Later that morning we drive along a dirt track that eventually gives on to a ribbon of metalled road connecting Venezuela and Brazil - almost the only real road in the Lost World. A light plane flies over; we catch up with it at a landing strip by the side of the road. The pilot is helping a smartly-dressed lady from the plane, who turns out to be the capitan for her community.

Local politics is discussed, but this is not parish pump stuff. Here the issues are big: healthcare and education for Pemon tribal communities, better economic opportunities while preserving cultural strength, and the environmental problems of gold mining and logging in the rainforest.

The road has come down through the impressive lowland rainforests of El Dorado, and up a steep escarpment that leads out on to the high plateau of the Gran Sabana. There are places on the escarpment where that unique bird the Cock-of-the-Rock dances. Groups of males, ridiculously bright orange all over, congregate in a small arena as females arrive and take up position in the surrounding trees, like theatre-goers before curtain- up. The dancers bristle their plumage and flap their wings, twist and twirl, scratch the ground and leap in the air. At the end, each male stands stock still, his crest pointing to his intended bride. If she is willing, they will then fly off to happiness.

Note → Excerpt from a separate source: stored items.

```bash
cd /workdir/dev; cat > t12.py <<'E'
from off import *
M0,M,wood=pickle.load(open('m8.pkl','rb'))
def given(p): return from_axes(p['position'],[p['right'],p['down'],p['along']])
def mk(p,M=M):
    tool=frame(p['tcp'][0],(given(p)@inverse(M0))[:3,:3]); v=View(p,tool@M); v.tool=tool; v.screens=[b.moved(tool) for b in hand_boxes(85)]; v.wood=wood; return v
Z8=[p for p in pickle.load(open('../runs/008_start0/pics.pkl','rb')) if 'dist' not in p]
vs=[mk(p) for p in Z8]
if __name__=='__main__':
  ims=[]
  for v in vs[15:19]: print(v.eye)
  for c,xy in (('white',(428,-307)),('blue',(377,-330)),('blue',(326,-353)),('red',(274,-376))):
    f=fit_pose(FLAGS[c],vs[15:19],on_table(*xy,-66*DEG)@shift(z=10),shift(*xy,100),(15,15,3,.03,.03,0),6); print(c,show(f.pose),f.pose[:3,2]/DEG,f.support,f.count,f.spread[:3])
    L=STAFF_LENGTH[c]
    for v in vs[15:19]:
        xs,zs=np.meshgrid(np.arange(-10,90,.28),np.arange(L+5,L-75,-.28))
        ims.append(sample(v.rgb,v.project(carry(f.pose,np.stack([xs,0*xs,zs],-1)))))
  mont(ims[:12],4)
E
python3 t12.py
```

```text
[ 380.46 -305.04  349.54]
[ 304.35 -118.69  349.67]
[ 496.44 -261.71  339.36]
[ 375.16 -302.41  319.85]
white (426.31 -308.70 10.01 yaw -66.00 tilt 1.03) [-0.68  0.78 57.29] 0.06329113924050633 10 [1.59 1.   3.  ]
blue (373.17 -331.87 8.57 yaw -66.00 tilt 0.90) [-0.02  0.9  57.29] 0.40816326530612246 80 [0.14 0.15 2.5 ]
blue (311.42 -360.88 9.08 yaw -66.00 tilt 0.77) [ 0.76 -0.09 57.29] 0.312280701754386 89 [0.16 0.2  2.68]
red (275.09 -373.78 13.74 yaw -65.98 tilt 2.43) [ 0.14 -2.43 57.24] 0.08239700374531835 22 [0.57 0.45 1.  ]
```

On its way south, the road passes within sight of Mount Roraima, the tallest of the tepuis, its stately forbidding walls guarding a massive summit. This is the real "Lost World" - the story of its first ascent inspired Conan Doyle to write his adventure story of that name. His heroes climbed the summit for the first time and discovered a land where evolution had stood still and where dinosaurs still thrived. In this weird, primeval landscape, the story seems eminently plausible.

There is still only one route up Roraima's mile-high sheer walls, a weaving path that winds through forests where orchids grow, among ancient tree ferns, around rocks and under waterfalls, until it emerges at the entrance to the summit, far above the plains below. Some of the oldest geological formations on Earth, the rocks of Roraima's summit have been eroded into weird shapes, phantasms that haunt this storm-swept place. There are labyrinths that the Pemon will not visit for fear of unsettling the Gods, valleys carpeted with layers of pure white quartz crystals, sink holes, underground rivers and caves where oilbirds live. Gleaming pools of water in the rock are fringed with bright insectivorous plants.

Close to Roraima is Jaspe Falls, where a shallow river runs over beds of solid jasper, its reds, oranges and yellows glowing brightly in the sun. A morphos butterfly, deep metallic blue, eight inches across, flies haltingly across the tumbling water as we arrive.

The Gran Sabana is peppered with gold, silver and precious stones. There are hills said to be composed entirely of diamond-bearing rock, just as forecast by Sir Walter Raleigh before his second expedition to these parts.

Jasper is used by the Pemon to make graters for yucca: sharp chips of the stone embedded in a resin-coated board. These are highly prized and traded with other groups: boats are bartered from neighbouring Yekuana communities; one boat for two graters. For the first time we meet some tourists, a young Brazilian threesome who have stopped for a break on their way up from the border; in two minutes they are exchanging the heat of the drive for the cool waters below the falls.

The landscapes here are so impressive. Gentle grasslands, quilted with stands of elegant moriche palms, criss-crossed with rocky rivers and tumbling waterfalls. The quiet power of the table mountains, brooding over the land. Massive skies, with puffy white clouds repeating into an infinite distance of deep blue sky.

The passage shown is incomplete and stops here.